Цицерон довольно долго молчал.
— Все… — сказал наконец. — Все вместе. Но ректор тоже должен быть.
На этой фразе разговор прервался. Прибежал запыхавшийся раб и протянул консулу запечатанные восковые таблички. Цицерон прочел письмо и тут же протянул Клодию. Таинственный доброжелатель или доброжелательница, похоже, что почерк был женский, предупреждал, что поутру к Цицерону под видом дружеского визита явятся убийцы, и даже назывались имена — Марций и Цетег. Ага, та самая парочка, что сопровождала Катилину накануне вечером. Значит, ребята решили идти до конца.
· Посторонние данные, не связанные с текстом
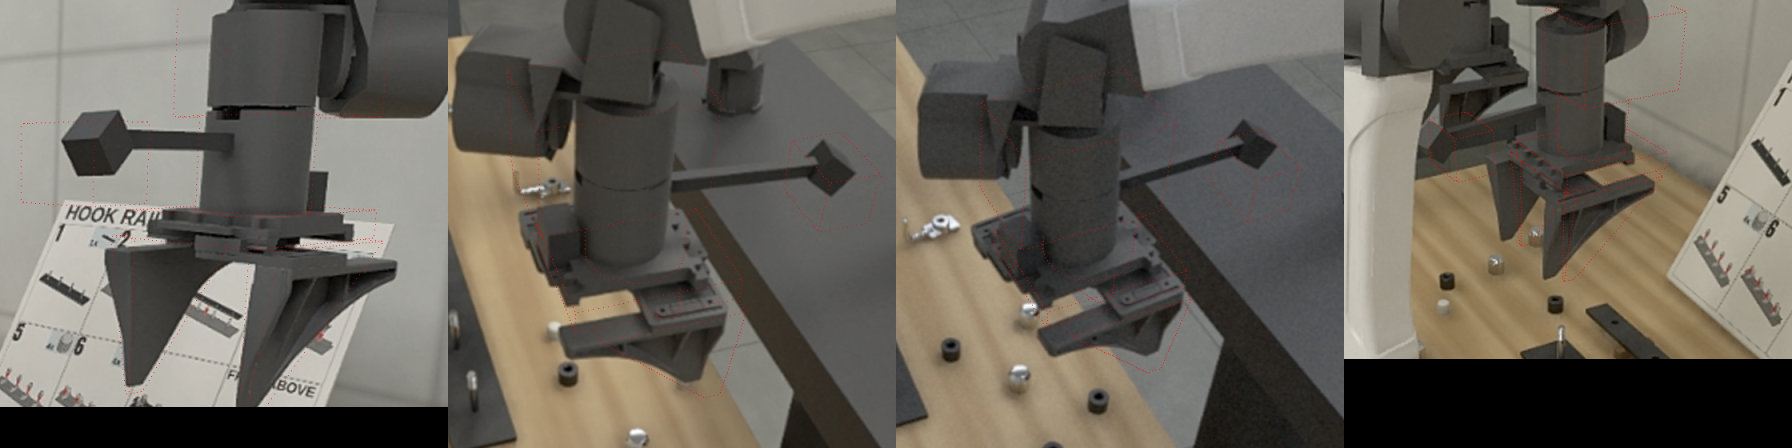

— Ну и что? — спросил Клодий, зевая. — Двери заперты, рабы караулят у входа. Когда придут, тогда с ними и поговорим.
— Вдруг они решат напасть ночью? По крыше заберутся внутрь. Перистиля [32] в доме нет, но в атрий можно проникнуть через отверстие в потолке. — Цицерон взял чашу, поднес к губам. Рука его дрожала. — Во имя Судьбы! — прошептал консул.
— Что я должен сделать во имя Судьбы? — усмехнулся Клодий. — Спать в атрии вместе с моим верным Зосимом?
32
Перистиль — небольшой внутренний садик с колоннадой и бассейном посередине, обычно украшенный скульптурами.
— Я велю принести туда жаровню, — торопливо сказал Цицерон.
— Так пусть туда принесут ложе. — Клодий сгреб с обеденного ложа ткани и подушку.
— Одно? Два? — переспросил консул.
— Одного достаточно. Я буду трахать Зосима всю ночь и тогда не провороню твоих убийц.
Но Цицерон, видимо, не понял насмешки, хотя в обычное время ценил хорошую шутку.
— Два ложа, — решил перейти на серьезный тон Клодий. — Мой вольноотпущенник не привык спать на полу. И я тоже.
III
Жара от жаровни не было, считай, никакого. Так что пришлось еще, кроме одеяла, накрыться плащом, но все равно было холодно. Однако и от холода была польза: Клодий часто просыпался, малейший шум заставлял его вскакивать. Впрочем, тревожился он напрасно — убийцы не пришли.
Засветло Зосим поднялся, разбудил патрона и помог надеть панцирь. У Клодия были меч и кинжал. У Зосима — тоже оружие парное.
— Ты хорошо дерешься, Зосим. Не хочешь пойти в гладиаторы?